Belinda’s Book Nook Review: Here Comes the Sun by Nicole Dennis-Benn

Title: Here Comes the Sun
Author: Nicole Dennis-Benn
Copyright: June 2, 2016
Genre: fiction
Format: book and audiobook Pages: 352

I have read so many books lately, particularly in the month of January and am very much behind sharing my thoughts on them. So in an effort to play catch up. I will be posting some reviews rather close together.   I read and listened to the audiobook edition of this book in January.

Synopsis (from Goodreads):

Capturing the distinct rhythms of Jamaican life and dialect, Nicole Dennis-Benn pens a tender hymn to a world hidden among pristine beaches and the wide expanse of turquoise seas. At an opulent resort in Montego Bay, Margot hustles to send her younger sister, Thandi, to school. Taught as a girl to trade her sexuality for survival, Margot is ruthlessly determined to shield Thandi from the same fate. When plans for a new hotel threaten their village, Margot sees not only an opportunity for her own financial independence but also perhaps a chance to admit a shocking secret: her forbidden love for another woman. As they face the impending destruction of their community, each woman fighting to balance the burdens she shoulders with the freedom she craves must confront long-hidden scars. From a much-heralded new writer, Here Comes the Sun offers a dramatic glimpse into a vibrant, passionate world most outsiders see simply as paradise.

My Thoughts:

This story is about a family in Jamaica the mother whose name is Dolores sells Jamaican keepsakes to tourists to raise money for her youngest daughter to go to college. Margo is the oldest daughter who works at a hotel and her sister’s name is Thandi. Margo is 15 years older than Thandi so she’s almost like another parent to her.

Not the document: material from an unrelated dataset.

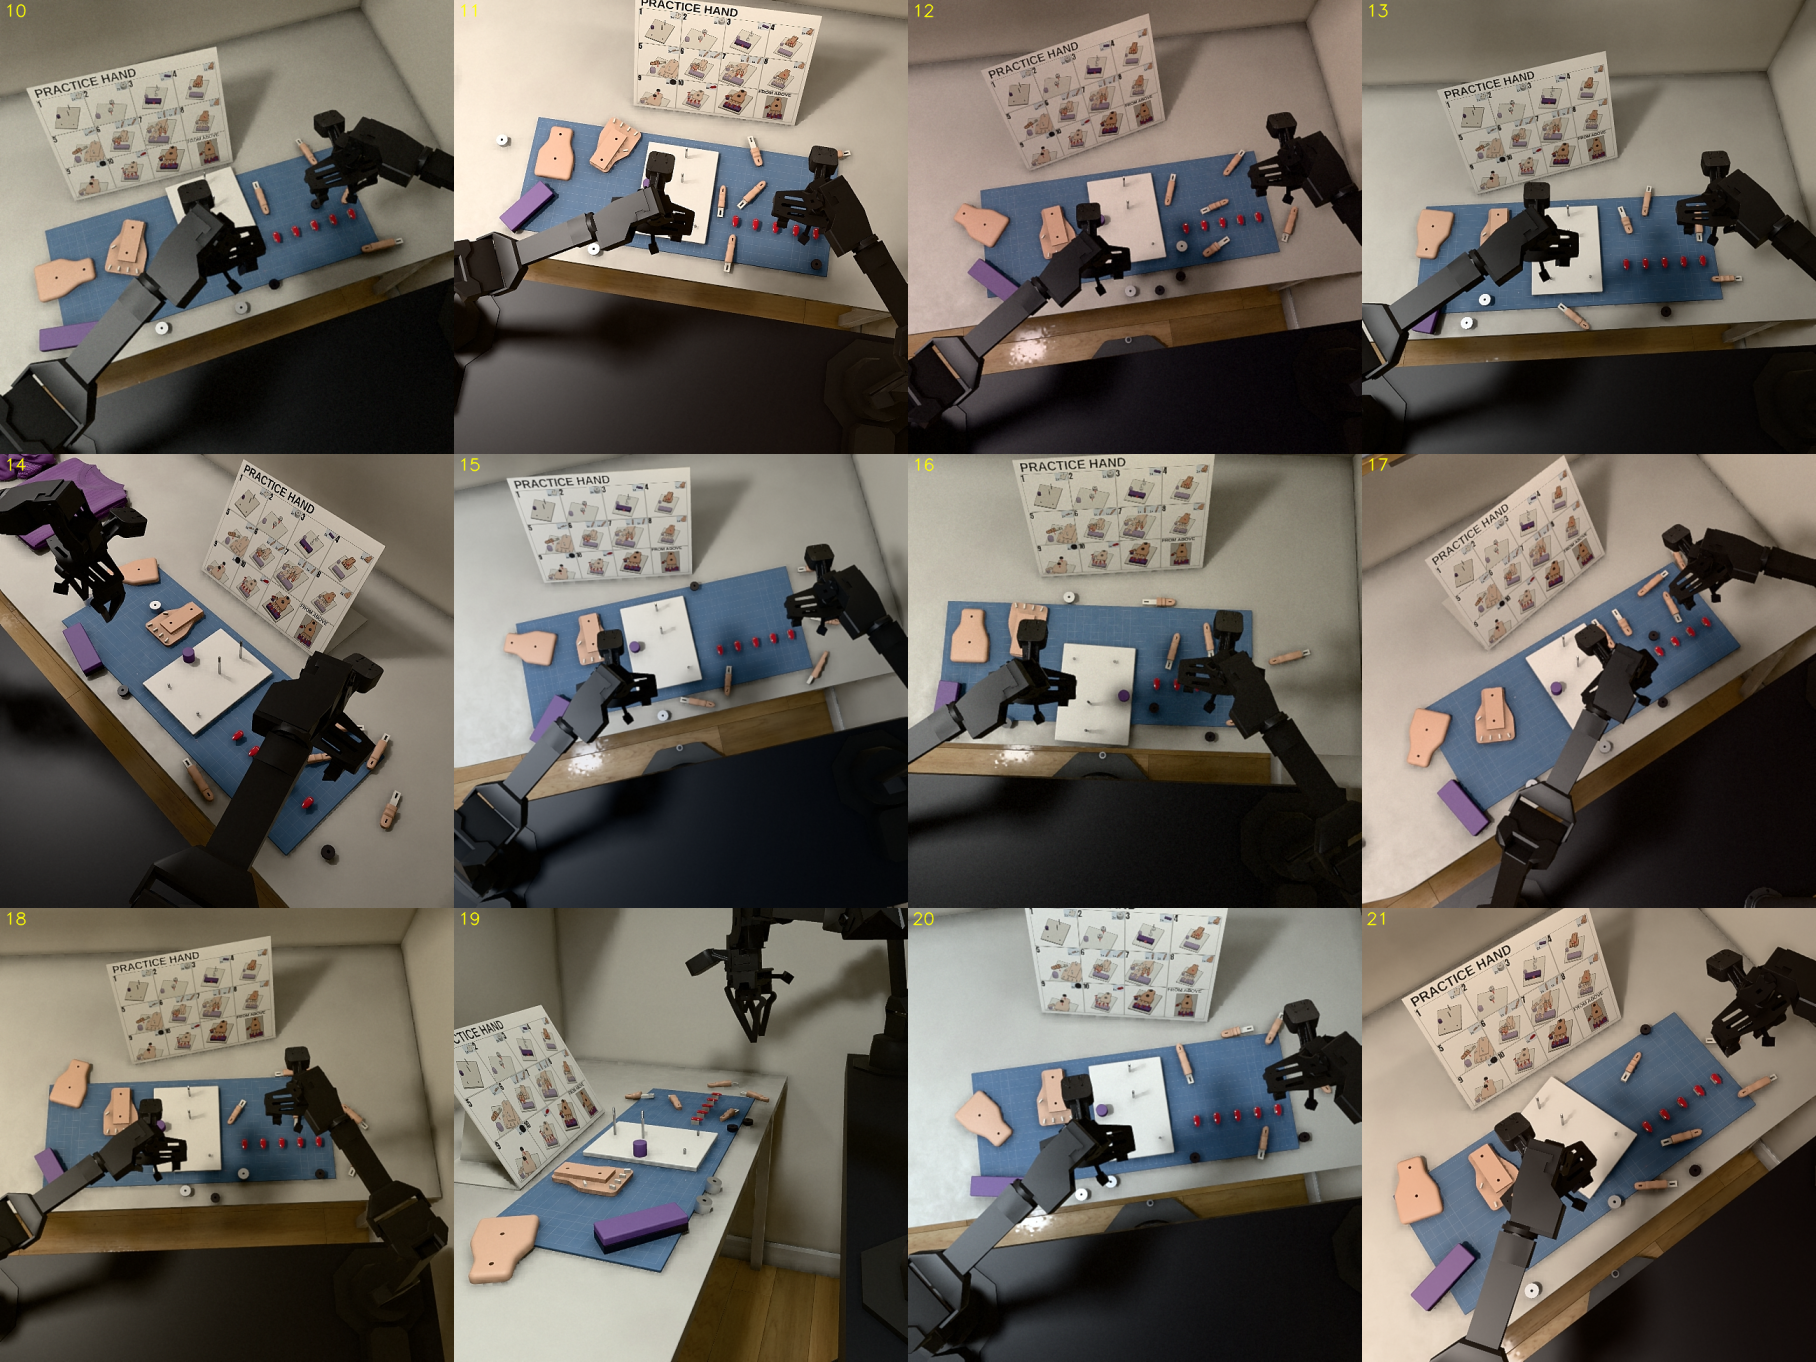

Throughout the book, issues of color are raised – the praise of lighter skin and dislike for darker skin. This is not a unique phenomenon to Jamaica. I went to Jamaica twice, and both times I do remember observing the distinct color difference in the work environments. Just as the book illustrated, the light skin people tend to hold the hospitality positions that are upfront with the tourists, as well as the more prominent jobs. While the darker skin people tend to occupy more of the labor intense jobs such as chambermaids and menial jobs.

As an African-American living in the United States, I am always curious to explore the experience of black people in other countries. One commonality is that residuals of slavery and colonization seem to have affected the psyche of the black people all over the world in very similar ways. Slavery may have ended in many places but the damage to the collective psyche remains and this book demonstrates the effects in Jamaica. When I read on page 21, how Thandi wanted to lighten her skin because she believes it will present more opportunities for her and make her “beautiful” I felt really sad. Because I believe that this is a reality for many people today. In the absence of mainstream validation and representation, some sadly fall into this state of mind.

When I completed the book, I was left wonder about the future of the three women in the story. I wonder what will happen to Margo as she goes on with her life? I wonder what will happen with Thandi now that all is been revealed? I wonder what will happen to their mother?  There is no explicit ending stated. However, after time away from the story, I am ok with that. It seems more a reflection of reality than a neat and tidy ending.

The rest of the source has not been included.